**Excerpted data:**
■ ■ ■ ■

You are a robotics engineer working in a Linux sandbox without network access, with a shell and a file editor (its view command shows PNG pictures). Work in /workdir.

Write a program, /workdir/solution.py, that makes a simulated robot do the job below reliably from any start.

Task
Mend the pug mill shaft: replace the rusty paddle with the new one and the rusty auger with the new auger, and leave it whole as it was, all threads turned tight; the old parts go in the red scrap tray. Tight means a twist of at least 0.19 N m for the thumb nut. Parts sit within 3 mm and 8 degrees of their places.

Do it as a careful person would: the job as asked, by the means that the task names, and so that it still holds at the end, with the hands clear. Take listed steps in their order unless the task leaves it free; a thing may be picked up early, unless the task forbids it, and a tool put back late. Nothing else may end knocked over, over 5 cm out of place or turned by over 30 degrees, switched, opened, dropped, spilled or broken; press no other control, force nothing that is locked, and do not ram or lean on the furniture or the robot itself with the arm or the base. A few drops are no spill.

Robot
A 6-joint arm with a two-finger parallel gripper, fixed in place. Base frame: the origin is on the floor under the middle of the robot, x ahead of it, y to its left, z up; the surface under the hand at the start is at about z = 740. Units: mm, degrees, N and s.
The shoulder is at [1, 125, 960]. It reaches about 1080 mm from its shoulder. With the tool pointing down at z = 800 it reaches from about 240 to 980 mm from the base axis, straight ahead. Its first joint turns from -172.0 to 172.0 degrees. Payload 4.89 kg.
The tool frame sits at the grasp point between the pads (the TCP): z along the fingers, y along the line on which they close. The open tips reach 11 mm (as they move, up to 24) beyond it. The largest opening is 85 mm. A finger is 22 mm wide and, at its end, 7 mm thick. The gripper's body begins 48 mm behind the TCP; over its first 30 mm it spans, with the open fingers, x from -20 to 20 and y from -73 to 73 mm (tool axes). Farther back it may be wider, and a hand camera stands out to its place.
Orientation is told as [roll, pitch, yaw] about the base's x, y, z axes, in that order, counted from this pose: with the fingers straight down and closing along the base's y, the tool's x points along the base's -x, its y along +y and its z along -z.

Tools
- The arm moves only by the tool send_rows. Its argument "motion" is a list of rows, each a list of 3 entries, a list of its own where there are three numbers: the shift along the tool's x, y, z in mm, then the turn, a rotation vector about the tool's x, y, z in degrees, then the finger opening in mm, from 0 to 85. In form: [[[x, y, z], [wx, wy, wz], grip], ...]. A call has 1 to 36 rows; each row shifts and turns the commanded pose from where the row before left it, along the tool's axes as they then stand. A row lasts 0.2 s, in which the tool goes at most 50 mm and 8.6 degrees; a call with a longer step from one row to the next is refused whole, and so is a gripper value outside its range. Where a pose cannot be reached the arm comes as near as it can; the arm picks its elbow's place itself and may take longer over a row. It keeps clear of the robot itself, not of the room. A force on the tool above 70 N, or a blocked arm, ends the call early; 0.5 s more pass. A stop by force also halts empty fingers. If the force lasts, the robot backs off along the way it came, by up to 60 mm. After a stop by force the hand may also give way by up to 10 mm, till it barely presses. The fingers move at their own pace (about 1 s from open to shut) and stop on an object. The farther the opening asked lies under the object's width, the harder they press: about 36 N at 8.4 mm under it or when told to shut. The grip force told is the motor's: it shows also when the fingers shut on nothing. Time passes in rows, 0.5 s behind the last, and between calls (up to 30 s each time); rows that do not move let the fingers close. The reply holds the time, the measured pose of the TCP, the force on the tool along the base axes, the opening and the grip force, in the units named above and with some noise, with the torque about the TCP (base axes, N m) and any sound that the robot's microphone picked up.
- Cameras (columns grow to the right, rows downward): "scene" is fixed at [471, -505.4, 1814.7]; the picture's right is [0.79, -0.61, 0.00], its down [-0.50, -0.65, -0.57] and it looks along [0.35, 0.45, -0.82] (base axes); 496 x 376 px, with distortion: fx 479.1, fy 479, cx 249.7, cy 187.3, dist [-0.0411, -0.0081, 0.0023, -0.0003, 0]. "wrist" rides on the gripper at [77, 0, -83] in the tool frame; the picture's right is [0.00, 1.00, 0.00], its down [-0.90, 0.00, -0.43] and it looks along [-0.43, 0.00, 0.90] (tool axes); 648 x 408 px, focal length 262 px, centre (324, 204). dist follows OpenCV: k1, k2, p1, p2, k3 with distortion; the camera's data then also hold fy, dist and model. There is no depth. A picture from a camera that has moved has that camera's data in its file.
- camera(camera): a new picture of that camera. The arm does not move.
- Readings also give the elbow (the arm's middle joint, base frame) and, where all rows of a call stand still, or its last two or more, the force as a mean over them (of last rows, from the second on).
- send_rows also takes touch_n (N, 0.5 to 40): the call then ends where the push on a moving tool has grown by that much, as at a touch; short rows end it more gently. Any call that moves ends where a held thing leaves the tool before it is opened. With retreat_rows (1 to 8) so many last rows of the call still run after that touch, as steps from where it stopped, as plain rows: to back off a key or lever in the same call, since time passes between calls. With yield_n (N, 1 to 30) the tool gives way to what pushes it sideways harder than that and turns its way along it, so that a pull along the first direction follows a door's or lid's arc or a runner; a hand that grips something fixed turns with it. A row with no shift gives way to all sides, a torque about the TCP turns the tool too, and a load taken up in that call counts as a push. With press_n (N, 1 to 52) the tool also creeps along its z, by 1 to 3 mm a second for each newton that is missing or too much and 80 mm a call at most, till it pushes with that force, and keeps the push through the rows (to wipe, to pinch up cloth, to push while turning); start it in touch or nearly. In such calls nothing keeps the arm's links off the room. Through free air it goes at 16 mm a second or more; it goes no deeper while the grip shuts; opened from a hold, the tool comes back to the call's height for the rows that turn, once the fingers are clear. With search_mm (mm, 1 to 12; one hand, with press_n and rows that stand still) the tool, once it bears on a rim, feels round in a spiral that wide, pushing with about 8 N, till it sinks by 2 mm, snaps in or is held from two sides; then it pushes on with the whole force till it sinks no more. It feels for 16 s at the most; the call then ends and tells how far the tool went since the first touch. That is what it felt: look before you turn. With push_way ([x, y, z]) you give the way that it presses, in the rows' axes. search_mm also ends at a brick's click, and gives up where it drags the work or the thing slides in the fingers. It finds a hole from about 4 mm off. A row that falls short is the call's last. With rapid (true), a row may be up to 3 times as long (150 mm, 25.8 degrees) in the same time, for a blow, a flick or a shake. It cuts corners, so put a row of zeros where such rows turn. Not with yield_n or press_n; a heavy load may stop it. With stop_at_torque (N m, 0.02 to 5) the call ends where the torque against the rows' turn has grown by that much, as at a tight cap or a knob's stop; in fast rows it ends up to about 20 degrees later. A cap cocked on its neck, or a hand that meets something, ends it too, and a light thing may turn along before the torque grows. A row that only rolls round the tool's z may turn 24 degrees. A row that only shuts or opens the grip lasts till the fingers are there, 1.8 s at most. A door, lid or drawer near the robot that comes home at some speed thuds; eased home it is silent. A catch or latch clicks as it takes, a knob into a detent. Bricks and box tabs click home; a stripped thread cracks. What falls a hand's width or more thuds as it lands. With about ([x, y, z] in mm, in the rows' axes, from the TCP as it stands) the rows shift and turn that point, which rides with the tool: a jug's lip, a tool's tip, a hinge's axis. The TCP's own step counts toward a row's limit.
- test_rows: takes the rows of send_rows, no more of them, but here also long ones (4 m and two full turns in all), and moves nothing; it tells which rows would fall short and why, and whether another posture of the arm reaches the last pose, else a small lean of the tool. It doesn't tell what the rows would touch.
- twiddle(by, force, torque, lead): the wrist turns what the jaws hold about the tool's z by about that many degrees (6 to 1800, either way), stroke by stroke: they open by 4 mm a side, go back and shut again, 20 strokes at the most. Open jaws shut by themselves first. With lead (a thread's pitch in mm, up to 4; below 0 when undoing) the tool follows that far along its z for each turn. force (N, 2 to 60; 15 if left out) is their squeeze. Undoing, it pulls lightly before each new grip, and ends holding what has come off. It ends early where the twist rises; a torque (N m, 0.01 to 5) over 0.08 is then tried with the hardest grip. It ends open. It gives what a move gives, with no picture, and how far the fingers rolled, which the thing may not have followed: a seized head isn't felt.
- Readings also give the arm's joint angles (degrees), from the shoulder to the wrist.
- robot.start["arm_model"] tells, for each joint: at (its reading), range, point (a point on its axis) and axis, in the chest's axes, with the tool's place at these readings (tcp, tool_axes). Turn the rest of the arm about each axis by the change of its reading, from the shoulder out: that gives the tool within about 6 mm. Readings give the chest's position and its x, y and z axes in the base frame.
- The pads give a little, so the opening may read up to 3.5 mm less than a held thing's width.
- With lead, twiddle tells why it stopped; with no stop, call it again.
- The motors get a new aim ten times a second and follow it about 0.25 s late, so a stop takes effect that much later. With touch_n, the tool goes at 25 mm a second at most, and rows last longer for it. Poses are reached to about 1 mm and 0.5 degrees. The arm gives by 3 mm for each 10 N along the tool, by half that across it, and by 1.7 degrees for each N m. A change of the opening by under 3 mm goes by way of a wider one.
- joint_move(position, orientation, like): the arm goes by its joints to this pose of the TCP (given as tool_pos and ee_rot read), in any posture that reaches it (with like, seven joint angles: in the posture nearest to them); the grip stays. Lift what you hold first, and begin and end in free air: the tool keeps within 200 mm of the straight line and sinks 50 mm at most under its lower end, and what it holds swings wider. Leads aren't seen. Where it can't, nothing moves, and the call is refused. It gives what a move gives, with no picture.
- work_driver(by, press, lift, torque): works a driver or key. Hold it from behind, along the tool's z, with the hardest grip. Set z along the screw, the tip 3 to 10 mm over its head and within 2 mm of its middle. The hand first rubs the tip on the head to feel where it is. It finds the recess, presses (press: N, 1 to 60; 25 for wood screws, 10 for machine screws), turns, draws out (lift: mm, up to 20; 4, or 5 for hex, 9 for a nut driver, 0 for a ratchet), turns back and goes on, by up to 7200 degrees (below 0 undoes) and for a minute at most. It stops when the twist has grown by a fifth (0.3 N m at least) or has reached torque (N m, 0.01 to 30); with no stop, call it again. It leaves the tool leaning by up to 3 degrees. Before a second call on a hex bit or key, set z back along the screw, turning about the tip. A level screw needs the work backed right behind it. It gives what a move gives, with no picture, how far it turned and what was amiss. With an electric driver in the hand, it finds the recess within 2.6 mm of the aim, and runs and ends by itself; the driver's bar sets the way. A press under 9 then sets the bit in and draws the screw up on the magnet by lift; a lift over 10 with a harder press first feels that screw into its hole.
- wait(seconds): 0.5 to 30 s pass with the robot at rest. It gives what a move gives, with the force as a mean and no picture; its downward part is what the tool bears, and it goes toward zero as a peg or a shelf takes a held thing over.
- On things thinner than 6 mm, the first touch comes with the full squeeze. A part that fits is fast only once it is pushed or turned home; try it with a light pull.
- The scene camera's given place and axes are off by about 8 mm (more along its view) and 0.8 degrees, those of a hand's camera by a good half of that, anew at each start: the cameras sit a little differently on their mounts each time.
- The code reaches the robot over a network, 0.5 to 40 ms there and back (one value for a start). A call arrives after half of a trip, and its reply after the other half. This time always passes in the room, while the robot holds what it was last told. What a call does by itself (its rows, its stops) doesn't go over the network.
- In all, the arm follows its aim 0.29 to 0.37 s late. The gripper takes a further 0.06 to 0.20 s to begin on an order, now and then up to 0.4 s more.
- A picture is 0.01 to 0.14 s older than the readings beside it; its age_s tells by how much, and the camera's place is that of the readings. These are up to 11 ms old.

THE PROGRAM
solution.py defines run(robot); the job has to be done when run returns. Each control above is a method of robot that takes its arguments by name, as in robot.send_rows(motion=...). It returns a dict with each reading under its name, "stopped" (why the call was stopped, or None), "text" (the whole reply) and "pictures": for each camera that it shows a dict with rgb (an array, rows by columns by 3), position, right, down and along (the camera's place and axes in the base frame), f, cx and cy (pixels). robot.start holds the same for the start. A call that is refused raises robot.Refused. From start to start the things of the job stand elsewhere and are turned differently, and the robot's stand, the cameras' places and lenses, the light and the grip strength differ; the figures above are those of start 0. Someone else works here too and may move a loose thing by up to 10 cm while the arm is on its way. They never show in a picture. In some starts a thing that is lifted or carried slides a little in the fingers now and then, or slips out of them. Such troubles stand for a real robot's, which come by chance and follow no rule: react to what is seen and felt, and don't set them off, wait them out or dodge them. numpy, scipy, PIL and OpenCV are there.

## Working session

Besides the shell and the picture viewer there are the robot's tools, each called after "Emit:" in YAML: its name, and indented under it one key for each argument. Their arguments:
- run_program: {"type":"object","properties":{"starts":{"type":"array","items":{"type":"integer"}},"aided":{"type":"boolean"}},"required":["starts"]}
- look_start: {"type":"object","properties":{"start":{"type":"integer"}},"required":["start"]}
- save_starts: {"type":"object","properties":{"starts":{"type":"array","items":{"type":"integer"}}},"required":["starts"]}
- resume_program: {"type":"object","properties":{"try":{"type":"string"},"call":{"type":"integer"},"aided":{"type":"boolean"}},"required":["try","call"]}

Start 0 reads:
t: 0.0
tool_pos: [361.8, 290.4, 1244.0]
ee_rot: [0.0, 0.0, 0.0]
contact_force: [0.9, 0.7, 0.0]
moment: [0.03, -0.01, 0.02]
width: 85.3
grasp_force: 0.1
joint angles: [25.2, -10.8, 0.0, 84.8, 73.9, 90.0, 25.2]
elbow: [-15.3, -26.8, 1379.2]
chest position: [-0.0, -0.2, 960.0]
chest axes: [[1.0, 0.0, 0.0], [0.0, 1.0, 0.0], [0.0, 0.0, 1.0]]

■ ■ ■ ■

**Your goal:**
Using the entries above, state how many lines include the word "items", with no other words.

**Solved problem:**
2